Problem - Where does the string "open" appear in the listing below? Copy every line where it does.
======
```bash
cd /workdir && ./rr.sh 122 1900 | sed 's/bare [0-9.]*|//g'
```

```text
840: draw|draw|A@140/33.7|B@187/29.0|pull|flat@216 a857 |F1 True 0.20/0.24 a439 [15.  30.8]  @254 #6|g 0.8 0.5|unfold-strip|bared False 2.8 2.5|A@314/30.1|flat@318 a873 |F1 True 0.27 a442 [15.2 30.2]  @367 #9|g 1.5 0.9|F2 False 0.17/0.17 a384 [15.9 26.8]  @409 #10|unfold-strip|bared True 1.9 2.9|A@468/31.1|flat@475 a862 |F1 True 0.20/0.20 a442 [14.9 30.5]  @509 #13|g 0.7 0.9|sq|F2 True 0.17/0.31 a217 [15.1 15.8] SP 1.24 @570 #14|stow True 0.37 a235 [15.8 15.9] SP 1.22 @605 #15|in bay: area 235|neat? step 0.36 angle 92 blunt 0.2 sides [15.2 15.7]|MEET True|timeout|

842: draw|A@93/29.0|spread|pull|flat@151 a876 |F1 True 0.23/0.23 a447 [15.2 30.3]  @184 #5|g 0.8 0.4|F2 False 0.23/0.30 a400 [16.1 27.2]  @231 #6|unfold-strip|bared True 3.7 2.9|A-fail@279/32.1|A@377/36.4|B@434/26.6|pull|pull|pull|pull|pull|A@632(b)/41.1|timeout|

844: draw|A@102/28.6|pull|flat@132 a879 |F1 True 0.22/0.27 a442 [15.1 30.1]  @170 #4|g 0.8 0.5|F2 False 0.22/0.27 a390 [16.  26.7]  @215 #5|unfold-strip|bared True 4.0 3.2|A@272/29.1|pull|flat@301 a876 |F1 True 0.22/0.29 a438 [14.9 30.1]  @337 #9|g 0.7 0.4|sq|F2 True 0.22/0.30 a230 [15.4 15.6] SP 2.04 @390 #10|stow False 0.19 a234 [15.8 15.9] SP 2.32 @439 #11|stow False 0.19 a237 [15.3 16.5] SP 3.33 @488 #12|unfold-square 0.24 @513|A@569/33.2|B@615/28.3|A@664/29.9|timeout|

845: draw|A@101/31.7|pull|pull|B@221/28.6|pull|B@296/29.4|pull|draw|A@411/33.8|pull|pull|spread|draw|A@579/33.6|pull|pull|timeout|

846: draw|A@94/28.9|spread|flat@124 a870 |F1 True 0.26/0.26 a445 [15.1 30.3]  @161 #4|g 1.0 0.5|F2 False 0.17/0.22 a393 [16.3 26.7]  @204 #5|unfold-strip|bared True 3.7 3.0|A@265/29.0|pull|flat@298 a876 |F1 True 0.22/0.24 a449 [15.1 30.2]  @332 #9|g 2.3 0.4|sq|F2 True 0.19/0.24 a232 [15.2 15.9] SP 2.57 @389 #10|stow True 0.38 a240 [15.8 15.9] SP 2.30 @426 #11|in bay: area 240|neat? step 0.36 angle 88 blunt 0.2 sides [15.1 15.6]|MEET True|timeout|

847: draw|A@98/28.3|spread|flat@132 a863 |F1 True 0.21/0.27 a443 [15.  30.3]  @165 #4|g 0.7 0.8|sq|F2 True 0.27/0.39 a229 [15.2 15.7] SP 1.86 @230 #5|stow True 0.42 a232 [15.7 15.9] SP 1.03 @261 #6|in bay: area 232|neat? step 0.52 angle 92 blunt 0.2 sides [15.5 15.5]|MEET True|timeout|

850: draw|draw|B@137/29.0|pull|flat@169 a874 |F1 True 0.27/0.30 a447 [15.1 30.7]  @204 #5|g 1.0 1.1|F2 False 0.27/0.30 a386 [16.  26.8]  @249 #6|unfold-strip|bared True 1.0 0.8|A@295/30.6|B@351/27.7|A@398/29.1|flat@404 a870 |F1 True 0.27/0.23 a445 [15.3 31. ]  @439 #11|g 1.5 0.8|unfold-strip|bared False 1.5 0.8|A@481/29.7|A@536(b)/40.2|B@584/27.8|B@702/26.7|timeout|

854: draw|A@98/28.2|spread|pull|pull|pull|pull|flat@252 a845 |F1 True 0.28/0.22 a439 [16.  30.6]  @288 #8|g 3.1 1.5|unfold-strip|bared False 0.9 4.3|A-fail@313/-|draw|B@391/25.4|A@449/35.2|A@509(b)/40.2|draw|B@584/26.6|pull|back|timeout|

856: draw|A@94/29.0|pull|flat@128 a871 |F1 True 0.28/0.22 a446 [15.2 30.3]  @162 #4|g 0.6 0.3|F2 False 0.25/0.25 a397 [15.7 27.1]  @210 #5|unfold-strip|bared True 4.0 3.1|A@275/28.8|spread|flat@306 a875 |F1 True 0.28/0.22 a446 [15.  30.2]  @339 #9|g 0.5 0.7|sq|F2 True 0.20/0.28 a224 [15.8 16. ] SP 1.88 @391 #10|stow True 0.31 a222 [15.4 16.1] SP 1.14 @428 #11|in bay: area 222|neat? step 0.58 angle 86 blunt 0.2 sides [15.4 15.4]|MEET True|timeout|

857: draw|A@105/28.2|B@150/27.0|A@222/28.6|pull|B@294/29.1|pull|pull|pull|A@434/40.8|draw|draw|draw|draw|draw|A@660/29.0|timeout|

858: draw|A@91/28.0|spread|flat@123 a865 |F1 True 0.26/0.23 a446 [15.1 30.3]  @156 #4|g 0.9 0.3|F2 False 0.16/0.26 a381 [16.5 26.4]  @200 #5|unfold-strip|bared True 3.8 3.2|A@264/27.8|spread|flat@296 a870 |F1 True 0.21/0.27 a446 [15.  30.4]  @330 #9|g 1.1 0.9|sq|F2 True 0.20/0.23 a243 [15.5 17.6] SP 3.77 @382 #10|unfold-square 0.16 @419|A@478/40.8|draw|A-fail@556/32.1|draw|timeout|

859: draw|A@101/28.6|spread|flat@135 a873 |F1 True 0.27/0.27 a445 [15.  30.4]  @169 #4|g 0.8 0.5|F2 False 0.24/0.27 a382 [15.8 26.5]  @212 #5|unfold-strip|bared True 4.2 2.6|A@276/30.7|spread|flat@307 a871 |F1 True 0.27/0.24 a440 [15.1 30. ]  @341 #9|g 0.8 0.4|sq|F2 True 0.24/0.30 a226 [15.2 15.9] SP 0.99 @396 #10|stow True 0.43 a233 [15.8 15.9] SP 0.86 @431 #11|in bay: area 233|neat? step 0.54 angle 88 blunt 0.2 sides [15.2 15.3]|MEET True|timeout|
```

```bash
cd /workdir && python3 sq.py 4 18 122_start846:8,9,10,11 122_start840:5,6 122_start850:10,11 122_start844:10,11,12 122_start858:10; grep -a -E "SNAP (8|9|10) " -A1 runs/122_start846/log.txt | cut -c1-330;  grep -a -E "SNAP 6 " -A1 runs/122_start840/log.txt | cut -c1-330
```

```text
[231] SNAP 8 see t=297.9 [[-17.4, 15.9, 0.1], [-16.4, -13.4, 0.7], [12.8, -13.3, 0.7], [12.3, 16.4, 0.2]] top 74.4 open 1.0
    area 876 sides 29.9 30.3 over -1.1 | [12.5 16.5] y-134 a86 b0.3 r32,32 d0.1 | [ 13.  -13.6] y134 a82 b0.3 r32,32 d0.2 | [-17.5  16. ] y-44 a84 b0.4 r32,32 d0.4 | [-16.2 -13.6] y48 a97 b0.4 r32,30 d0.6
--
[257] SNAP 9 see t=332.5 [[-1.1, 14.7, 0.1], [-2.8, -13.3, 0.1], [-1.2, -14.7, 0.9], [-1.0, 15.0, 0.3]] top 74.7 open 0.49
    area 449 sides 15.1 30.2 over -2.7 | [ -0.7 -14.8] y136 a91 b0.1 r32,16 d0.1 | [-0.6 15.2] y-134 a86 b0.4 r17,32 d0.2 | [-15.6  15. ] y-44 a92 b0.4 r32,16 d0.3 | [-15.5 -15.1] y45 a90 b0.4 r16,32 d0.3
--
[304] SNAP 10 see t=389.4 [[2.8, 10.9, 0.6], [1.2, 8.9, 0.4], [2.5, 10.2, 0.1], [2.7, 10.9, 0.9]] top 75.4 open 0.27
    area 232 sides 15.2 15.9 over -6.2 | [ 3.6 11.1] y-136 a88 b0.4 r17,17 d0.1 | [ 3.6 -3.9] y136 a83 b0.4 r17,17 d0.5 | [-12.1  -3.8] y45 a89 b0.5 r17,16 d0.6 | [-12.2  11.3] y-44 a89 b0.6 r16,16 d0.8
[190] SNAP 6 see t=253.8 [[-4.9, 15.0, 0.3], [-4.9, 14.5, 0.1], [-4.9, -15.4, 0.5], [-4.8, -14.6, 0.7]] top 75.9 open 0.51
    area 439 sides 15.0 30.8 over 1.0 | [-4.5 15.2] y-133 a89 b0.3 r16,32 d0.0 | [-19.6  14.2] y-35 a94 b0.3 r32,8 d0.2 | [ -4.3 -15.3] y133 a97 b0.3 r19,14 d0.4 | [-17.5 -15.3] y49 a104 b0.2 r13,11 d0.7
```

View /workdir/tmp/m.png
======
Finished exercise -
[231] SNAP 8 see t=297.9 [[-17.4, 15.9, 0.1], [-16.4, -13.4, 0.7], [12.8, -13.3, 0.7], [12.3, 16.4, 0.2]] top 74.4 open 1.0
[257] SNAP 9 see t=332.5 [[-1.1, 14.7, 0.1], [-2.8, -13.3, 0.1], [-1.2, -14.7, 0.9], [-1.0, 15.0, 0.3]] top 74.7 open 0.49
[304] SNAP 10 see t=389.4 [[2.8, 10.9, 0.6], [1.2, 8.9, 0.4], [2.5, 10.2, 0.1], [2.7, 10.9, 0.9]] top 75.4 open 0.27
[190] SNAP 6 see t=253.8 [[-4.9, 15.0, 0.3], [-4.9, 14.5, 0.1], [-4.9, -15.4, 0.5], [-4.8, -14.6, 0.7]] top 75.9 open 0.51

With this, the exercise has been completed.